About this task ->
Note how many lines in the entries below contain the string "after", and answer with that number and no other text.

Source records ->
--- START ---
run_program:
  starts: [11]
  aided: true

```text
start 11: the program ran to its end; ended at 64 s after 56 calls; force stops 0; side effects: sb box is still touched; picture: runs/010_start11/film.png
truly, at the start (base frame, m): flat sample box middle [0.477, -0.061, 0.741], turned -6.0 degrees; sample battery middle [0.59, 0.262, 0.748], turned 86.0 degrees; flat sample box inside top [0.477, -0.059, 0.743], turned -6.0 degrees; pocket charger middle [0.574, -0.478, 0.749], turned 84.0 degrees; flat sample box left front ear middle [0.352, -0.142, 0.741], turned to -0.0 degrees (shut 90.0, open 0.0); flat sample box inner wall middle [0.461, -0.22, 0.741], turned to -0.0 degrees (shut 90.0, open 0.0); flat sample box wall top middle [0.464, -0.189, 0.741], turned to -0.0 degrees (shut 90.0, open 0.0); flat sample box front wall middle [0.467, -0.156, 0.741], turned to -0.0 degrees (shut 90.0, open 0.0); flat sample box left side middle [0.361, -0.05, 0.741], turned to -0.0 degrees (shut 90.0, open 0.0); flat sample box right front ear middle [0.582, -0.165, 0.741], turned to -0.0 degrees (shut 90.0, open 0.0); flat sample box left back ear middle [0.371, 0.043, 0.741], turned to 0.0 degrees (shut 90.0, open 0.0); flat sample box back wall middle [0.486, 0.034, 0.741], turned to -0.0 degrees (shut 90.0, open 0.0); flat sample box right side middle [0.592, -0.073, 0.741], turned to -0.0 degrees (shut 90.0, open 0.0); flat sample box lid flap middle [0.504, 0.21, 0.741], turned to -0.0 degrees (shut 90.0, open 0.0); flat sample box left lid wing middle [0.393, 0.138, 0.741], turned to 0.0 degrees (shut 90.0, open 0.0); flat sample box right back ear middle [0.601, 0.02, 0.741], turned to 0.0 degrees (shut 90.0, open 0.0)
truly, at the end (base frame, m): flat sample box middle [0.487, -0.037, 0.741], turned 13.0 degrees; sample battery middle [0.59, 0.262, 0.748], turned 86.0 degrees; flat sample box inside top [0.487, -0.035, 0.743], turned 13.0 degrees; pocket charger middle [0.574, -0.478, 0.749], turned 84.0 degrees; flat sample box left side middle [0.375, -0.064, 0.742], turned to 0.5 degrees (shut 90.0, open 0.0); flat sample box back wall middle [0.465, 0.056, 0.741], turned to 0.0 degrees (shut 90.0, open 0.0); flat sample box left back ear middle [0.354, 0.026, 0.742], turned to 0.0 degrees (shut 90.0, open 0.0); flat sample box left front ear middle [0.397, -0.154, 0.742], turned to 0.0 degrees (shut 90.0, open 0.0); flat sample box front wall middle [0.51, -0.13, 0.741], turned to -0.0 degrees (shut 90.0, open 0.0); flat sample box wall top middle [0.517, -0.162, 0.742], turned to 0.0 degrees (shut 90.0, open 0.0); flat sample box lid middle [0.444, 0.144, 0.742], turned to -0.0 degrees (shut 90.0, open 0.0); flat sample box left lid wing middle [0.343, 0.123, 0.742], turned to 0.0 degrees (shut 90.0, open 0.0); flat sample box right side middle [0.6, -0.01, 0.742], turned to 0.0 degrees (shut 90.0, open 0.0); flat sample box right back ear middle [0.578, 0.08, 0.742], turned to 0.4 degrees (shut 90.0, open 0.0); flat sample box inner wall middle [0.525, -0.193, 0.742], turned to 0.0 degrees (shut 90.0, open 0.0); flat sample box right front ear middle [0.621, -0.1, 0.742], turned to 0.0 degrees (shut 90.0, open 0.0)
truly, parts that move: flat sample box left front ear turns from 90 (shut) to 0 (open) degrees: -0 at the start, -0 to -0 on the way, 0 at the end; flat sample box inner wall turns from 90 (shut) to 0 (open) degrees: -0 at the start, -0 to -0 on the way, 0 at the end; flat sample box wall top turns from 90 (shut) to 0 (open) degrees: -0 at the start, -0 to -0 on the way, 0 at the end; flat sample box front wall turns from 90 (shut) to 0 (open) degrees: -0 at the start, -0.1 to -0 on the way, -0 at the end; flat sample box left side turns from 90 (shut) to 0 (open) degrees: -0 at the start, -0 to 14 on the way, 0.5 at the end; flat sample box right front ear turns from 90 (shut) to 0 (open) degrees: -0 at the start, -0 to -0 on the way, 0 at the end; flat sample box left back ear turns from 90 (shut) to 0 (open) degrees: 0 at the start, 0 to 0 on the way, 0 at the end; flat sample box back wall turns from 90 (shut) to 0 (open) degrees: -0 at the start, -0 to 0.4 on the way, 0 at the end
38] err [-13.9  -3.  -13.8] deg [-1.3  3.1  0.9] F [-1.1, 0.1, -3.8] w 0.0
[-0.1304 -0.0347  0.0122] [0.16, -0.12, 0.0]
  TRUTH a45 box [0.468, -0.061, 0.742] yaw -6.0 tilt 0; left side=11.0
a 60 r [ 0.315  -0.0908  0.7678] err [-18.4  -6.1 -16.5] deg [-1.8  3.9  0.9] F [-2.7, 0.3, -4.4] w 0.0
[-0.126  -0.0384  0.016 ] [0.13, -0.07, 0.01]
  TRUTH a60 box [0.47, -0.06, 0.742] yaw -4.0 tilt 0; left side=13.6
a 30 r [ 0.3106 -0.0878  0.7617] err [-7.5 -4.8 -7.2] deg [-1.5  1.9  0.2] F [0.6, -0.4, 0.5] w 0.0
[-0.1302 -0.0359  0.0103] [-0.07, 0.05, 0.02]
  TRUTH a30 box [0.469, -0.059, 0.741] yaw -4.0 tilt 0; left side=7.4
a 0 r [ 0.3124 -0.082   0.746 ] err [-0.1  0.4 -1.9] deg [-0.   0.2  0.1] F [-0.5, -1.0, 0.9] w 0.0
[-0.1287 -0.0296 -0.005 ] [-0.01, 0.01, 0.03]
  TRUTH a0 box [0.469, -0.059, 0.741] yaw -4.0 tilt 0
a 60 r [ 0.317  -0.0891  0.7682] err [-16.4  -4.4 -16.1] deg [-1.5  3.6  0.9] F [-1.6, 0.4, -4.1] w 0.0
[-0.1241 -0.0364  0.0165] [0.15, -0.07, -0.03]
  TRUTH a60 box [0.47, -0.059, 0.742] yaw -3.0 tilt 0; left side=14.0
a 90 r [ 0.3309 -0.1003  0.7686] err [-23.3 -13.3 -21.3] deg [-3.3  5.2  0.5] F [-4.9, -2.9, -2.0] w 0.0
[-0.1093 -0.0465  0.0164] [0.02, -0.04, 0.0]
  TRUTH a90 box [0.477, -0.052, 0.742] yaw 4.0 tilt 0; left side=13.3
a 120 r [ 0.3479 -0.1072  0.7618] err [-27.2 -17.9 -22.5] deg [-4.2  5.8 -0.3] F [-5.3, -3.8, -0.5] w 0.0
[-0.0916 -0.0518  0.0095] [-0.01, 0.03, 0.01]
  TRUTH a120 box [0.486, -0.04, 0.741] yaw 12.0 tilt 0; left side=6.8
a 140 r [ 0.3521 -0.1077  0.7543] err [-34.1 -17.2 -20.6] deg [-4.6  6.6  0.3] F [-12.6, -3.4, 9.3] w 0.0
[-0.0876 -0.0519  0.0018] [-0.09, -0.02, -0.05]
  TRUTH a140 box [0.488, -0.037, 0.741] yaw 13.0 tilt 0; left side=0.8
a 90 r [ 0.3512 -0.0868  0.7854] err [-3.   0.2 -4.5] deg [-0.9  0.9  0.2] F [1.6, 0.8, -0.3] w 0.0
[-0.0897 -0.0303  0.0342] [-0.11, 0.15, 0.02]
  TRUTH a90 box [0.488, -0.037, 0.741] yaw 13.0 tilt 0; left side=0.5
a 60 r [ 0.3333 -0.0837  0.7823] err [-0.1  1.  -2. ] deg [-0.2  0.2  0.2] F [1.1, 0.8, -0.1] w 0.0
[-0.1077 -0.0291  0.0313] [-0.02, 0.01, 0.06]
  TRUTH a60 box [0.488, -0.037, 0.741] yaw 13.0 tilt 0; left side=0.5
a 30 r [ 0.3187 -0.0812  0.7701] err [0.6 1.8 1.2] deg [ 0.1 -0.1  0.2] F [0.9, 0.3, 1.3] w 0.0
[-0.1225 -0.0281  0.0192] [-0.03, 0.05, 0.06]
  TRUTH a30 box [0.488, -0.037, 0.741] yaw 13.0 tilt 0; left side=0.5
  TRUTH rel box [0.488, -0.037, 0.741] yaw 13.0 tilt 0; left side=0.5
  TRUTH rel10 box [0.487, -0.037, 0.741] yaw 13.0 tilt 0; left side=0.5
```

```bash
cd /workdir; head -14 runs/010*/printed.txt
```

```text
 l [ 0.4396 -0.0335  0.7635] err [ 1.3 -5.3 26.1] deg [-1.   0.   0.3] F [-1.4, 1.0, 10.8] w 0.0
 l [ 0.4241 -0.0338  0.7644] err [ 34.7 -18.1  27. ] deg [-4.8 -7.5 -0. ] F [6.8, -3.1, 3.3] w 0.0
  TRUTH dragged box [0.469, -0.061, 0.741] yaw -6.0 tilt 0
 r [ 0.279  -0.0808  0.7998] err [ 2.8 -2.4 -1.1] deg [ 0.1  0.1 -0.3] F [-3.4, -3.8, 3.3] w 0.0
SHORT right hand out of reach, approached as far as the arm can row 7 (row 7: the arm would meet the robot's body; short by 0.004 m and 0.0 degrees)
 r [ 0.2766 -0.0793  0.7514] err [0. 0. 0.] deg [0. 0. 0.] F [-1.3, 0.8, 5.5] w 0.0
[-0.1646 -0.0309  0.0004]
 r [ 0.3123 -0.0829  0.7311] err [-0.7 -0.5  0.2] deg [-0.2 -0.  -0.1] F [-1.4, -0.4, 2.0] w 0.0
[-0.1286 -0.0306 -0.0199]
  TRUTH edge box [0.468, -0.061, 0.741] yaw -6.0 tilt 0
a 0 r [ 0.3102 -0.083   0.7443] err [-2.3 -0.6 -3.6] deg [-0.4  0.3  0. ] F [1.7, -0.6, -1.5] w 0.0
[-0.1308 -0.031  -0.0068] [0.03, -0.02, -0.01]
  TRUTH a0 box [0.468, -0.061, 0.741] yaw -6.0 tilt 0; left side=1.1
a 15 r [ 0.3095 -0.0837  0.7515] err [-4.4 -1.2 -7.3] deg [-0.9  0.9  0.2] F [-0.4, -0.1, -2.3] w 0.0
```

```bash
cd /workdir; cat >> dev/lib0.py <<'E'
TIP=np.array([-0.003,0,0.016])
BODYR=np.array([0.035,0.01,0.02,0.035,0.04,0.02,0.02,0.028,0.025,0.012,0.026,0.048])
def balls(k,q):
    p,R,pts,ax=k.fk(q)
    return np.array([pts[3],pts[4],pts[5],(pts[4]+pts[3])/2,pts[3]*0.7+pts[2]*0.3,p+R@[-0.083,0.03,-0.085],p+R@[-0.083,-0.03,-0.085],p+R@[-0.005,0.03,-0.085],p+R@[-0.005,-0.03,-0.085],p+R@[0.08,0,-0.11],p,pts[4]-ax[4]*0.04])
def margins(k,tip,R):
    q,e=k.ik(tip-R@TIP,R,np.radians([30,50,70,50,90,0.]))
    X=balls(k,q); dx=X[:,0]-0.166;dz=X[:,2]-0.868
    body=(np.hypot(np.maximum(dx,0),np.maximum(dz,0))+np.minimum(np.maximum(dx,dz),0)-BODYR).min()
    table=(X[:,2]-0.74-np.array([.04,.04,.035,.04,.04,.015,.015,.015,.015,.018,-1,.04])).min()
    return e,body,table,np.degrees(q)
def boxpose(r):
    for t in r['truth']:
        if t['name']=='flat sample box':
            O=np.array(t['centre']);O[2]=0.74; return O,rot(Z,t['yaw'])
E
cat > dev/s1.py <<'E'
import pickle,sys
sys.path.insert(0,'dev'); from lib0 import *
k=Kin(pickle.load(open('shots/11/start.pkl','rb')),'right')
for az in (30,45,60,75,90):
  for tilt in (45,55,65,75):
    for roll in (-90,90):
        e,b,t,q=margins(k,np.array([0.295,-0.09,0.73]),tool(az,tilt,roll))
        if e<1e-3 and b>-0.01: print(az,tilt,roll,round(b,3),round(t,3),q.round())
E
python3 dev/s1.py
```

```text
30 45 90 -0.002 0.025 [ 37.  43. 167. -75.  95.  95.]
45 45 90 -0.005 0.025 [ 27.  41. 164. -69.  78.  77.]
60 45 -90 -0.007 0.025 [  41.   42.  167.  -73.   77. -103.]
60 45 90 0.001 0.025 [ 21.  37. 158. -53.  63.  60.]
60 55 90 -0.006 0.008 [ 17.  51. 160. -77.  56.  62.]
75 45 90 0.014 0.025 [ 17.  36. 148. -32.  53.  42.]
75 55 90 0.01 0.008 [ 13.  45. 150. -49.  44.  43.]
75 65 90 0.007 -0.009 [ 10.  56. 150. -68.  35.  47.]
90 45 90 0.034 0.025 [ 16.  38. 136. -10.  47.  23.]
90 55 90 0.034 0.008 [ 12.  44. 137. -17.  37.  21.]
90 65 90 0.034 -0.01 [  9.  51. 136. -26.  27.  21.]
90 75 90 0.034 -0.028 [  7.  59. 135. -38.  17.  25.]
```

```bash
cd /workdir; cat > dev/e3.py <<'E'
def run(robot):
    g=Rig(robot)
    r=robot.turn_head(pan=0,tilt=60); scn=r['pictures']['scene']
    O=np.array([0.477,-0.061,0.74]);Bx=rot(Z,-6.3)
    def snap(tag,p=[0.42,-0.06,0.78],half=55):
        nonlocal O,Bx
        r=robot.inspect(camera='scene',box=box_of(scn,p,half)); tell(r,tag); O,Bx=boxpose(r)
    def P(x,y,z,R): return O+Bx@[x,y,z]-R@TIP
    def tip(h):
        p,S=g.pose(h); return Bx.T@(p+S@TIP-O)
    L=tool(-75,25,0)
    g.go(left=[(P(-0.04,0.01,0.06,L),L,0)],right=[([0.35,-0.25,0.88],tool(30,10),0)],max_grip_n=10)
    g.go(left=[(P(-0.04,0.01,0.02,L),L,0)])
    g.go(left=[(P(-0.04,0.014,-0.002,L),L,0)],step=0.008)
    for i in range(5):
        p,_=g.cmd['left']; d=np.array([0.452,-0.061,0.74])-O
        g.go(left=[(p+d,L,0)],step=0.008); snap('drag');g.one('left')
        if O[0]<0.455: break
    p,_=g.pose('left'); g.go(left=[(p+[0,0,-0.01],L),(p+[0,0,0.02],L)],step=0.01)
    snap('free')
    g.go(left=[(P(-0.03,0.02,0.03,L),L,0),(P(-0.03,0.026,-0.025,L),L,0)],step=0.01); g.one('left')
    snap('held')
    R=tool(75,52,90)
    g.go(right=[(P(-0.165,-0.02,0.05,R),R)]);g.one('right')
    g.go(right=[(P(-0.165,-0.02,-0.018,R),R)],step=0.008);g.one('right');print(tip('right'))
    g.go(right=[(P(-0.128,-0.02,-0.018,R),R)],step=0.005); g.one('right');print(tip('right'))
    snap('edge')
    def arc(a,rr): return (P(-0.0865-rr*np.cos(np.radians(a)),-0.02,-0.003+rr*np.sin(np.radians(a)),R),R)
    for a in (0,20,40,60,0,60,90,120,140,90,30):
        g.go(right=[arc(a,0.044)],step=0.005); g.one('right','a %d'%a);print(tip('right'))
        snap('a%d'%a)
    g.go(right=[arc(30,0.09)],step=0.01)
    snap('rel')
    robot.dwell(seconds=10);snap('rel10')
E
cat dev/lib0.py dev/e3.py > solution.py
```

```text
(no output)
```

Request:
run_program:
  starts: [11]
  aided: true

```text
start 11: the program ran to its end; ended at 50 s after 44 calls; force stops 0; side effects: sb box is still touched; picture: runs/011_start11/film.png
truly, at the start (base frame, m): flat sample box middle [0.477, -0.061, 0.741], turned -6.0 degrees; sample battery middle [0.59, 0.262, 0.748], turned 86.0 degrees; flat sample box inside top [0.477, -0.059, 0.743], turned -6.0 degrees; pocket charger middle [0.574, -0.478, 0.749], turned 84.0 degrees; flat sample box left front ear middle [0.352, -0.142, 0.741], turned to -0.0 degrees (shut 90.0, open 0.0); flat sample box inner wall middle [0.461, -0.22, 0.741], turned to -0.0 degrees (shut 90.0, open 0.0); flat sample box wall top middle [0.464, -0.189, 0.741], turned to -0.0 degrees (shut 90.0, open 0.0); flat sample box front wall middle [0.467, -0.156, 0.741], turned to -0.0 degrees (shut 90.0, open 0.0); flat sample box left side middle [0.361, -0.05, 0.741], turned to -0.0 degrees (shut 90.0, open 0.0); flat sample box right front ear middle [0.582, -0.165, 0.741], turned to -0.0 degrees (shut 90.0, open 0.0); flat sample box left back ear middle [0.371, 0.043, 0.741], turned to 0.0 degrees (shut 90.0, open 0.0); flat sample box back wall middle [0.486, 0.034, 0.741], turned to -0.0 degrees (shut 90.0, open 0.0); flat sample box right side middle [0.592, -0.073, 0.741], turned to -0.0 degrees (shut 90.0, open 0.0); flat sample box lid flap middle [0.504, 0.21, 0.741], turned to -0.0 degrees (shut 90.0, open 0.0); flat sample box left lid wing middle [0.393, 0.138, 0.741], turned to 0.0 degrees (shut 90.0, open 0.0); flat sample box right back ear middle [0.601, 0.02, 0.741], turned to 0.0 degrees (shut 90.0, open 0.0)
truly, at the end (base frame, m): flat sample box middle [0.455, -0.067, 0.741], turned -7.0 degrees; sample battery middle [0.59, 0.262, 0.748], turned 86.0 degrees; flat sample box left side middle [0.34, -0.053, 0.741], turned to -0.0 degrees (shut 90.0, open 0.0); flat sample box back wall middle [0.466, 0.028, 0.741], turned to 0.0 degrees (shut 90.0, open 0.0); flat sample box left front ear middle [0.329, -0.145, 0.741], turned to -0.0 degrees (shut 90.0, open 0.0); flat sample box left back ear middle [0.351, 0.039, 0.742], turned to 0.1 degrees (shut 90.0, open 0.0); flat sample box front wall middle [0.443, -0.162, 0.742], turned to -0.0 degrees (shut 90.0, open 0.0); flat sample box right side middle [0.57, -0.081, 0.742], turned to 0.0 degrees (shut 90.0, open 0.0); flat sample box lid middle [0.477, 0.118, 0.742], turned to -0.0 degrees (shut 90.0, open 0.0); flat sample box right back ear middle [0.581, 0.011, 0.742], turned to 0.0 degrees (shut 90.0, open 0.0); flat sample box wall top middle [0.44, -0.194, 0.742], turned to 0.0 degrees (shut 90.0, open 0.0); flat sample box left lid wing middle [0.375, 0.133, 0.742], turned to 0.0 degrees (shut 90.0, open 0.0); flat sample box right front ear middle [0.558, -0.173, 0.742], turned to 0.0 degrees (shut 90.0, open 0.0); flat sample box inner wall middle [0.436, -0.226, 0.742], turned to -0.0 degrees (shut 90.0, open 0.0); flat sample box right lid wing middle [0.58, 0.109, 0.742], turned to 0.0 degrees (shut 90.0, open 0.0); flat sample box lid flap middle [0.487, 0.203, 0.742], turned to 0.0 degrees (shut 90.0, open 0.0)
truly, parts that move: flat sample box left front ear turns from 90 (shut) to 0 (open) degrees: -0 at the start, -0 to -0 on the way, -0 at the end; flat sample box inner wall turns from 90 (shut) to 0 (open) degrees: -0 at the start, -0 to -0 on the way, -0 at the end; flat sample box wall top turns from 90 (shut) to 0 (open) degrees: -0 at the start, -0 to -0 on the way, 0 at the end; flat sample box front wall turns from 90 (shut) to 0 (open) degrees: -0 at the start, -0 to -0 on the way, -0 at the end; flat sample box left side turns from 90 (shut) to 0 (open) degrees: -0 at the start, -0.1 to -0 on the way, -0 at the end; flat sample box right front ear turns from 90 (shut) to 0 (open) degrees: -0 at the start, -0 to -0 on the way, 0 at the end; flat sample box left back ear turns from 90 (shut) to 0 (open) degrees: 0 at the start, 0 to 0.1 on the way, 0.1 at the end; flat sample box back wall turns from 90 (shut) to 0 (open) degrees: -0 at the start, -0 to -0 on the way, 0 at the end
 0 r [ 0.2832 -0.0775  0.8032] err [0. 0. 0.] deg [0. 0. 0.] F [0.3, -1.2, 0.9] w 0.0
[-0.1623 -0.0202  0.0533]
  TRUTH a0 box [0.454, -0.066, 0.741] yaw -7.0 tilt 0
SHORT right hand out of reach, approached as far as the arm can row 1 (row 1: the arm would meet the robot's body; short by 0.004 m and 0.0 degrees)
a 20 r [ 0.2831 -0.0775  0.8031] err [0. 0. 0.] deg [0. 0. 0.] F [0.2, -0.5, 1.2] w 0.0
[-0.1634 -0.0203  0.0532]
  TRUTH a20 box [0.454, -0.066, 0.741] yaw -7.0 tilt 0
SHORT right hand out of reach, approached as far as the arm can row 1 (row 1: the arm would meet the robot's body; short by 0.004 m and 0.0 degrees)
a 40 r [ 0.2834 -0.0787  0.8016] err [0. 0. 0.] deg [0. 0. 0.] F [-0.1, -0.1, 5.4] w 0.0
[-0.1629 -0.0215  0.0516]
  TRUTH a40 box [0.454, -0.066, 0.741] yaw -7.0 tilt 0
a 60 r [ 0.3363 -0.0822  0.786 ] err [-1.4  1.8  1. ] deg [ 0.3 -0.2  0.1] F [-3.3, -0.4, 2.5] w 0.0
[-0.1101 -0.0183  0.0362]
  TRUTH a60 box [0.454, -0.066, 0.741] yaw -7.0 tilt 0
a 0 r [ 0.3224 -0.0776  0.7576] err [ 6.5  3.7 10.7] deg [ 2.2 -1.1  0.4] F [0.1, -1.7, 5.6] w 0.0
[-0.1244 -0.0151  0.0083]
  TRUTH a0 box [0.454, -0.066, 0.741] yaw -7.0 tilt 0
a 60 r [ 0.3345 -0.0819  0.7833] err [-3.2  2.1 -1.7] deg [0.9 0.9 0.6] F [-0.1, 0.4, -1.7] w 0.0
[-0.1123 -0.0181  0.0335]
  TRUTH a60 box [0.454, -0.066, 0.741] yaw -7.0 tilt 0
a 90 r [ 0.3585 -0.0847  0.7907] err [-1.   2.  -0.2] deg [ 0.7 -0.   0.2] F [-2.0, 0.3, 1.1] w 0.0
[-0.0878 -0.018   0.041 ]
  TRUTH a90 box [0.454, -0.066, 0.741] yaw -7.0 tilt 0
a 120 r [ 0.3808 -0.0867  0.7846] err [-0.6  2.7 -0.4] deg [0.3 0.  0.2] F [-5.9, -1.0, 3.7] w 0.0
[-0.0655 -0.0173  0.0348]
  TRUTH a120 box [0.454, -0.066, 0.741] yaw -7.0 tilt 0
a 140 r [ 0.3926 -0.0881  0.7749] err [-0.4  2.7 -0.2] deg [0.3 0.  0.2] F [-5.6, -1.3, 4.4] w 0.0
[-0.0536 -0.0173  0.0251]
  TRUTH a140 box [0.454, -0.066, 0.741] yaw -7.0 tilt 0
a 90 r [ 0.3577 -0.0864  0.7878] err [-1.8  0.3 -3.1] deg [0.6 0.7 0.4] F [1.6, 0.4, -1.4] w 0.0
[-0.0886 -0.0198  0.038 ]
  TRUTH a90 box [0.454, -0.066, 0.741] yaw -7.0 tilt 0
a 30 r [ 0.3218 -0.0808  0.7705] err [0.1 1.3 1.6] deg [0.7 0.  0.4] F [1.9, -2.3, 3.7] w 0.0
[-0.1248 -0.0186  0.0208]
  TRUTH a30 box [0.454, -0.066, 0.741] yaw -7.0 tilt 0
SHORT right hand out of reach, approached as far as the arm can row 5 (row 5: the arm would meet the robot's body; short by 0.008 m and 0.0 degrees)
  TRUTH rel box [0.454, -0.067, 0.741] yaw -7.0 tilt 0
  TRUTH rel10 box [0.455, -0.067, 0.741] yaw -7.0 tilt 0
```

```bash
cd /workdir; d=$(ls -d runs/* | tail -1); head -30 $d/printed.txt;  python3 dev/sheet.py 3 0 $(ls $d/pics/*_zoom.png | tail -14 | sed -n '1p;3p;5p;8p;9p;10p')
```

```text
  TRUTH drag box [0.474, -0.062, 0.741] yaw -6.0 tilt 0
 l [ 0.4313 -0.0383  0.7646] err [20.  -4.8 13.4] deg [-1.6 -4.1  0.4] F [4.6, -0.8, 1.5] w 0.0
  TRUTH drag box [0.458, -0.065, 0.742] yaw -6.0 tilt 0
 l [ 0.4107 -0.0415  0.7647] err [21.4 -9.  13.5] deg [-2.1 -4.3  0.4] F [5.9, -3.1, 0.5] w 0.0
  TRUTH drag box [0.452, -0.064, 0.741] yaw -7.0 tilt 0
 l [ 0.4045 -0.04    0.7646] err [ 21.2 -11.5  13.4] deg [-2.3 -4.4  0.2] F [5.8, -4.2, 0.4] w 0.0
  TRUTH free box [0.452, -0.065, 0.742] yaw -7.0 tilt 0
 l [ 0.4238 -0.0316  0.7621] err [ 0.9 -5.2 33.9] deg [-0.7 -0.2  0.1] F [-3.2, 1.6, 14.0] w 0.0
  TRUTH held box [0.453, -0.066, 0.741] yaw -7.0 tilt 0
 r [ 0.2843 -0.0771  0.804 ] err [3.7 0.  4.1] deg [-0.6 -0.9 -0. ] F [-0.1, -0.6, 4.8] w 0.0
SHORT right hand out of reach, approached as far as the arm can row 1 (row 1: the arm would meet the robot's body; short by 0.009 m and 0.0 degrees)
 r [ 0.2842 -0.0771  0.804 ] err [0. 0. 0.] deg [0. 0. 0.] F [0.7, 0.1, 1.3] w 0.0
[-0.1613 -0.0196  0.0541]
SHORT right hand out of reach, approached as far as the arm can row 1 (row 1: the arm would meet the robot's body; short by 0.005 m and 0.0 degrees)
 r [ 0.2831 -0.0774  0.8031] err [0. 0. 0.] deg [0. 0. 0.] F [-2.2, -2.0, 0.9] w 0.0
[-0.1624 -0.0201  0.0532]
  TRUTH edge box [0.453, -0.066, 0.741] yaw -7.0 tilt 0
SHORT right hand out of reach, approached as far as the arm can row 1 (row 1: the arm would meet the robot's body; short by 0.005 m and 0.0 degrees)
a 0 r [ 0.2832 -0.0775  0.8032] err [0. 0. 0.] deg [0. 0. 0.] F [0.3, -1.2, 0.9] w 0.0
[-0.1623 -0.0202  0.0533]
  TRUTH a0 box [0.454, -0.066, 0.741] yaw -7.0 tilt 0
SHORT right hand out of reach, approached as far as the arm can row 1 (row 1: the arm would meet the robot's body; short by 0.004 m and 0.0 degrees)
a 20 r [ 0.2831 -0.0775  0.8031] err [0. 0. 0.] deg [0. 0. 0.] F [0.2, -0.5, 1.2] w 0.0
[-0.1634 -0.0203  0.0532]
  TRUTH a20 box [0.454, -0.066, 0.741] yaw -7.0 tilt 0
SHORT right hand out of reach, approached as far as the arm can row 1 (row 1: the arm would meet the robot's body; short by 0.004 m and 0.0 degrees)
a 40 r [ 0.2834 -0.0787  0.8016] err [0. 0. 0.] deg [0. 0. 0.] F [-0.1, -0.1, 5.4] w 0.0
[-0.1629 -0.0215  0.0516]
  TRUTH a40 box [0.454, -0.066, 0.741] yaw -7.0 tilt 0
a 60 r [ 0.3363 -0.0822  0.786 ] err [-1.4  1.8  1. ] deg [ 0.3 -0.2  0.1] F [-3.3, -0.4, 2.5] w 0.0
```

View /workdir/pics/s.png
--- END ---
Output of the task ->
2